Toronto Hash Mob huddle up deciding to hit Yonge and Dundas Square. Currently home of Toronto International Film Festival. New play in the playbook, never let Goodster decide on direction. So we didn’t. We marched down to Queen St. passing the Eaton centre south side. Then headed north up Yonge St. to the square. It’s estimated 40,000 people are in Toronto’s downtown core on weekends. Marketing agencies hire people to hussle. This summer, I got three bottles of Franks Red Hot, tried bottled diet Coke and and some other crap beverage I can’t even remember. But I accepted it.
Just like how people accepted Free Marc Emery water for your bong or marijuana plants. We used Toronto Hash Mob as street team! By pushing us away from US Consulate the cops did us a favor. There’s no one on University Ave. Everyone is milling on Yonge St. Remarkably the stage was empty when we arrived at Yonge and Dundas Square.

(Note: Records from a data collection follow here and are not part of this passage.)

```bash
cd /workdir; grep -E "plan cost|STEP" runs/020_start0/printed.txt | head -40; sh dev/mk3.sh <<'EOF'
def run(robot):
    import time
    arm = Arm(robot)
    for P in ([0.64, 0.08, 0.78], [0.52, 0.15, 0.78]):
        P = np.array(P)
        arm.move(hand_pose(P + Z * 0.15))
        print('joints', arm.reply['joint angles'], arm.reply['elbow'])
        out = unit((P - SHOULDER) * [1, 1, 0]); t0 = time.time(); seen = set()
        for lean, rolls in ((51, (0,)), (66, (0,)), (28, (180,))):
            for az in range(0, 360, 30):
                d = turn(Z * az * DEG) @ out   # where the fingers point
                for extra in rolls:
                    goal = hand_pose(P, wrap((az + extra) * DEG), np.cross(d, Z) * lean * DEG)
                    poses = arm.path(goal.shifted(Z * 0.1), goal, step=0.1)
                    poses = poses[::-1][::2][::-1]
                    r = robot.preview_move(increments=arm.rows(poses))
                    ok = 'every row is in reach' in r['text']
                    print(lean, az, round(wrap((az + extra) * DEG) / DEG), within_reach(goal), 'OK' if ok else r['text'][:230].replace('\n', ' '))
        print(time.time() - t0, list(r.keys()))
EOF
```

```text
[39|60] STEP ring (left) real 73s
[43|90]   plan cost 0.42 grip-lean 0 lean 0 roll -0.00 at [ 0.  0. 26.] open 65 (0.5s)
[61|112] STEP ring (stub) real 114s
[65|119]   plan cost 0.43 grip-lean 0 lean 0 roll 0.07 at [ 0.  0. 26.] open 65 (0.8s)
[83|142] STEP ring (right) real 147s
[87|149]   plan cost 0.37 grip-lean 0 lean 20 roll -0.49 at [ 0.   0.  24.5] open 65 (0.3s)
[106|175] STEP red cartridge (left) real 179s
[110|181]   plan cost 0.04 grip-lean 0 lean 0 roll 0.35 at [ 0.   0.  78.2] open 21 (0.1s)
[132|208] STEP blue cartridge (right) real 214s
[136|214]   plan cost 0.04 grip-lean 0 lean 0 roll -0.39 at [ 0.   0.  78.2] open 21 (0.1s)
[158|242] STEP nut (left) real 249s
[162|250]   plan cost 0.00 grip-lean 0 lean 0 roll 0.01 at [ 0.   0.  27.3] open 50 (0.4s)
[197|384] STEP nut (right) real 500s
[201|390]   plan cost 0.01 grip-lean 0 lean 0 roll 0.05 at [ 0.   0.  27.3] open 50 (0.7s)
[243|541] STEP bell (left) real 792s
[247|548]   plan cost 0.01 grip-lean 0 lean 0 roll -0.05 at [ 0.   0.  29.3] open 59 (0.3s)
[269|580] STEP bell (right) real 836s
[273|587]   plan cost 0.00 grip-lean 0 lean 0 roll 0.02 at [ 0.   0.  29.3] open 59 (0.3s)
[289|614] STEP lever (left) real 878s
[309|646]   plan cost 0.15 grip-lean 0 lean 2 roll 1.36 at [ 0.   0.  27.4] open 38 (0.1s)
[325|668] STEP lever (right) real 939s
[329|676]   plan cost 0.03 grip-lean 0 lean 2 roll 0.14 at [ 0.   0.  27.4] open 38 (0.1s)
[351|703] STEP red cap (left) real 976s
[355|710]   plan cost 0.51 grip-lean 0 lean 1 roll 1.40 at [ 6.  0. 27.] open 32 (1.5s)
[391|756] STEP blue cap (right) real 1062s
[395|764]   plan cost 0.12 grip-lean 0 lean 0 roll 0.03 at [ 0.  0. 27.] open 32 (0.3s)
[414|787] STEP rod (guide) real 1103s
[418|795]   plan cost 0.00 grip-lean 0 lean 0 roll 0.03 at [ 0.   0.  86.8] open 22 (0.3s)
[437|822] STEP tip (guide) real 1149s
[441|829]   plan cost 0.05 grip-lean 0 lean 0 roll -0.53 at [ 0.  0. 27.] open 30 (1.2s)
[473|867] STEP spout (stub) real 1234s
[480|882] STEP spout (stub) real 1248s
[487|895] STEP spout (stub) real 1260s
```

I practically ran to stake our claim. Suddenly people and TIFF festival goers enjoying an un-eventful afternoon we treated to a Toronto Hash Mob performance. “Unfortunately Woody Harreleson was booked today. So you get me.”
During TIFF hotel and restaurant workers have been staging information pickets. Martin Sheen marched one day! Micheal Moore used his stage time to speak about war dodgers. I tagged back in Maddchronic. Who did his routine. Checked on Goodwin who was happily blasting tunes from his sound truck. Then thanked the cops for pushing us into a much better spot.
Maddchronic tagged me back for our finisher. Happy and high he DX crotch chopped when he said Smoke It. Anyone interested in where we get our performing skills from should see our beta site 420Wrestling.
Great day, Toronto! We had so much fun infotaining the public.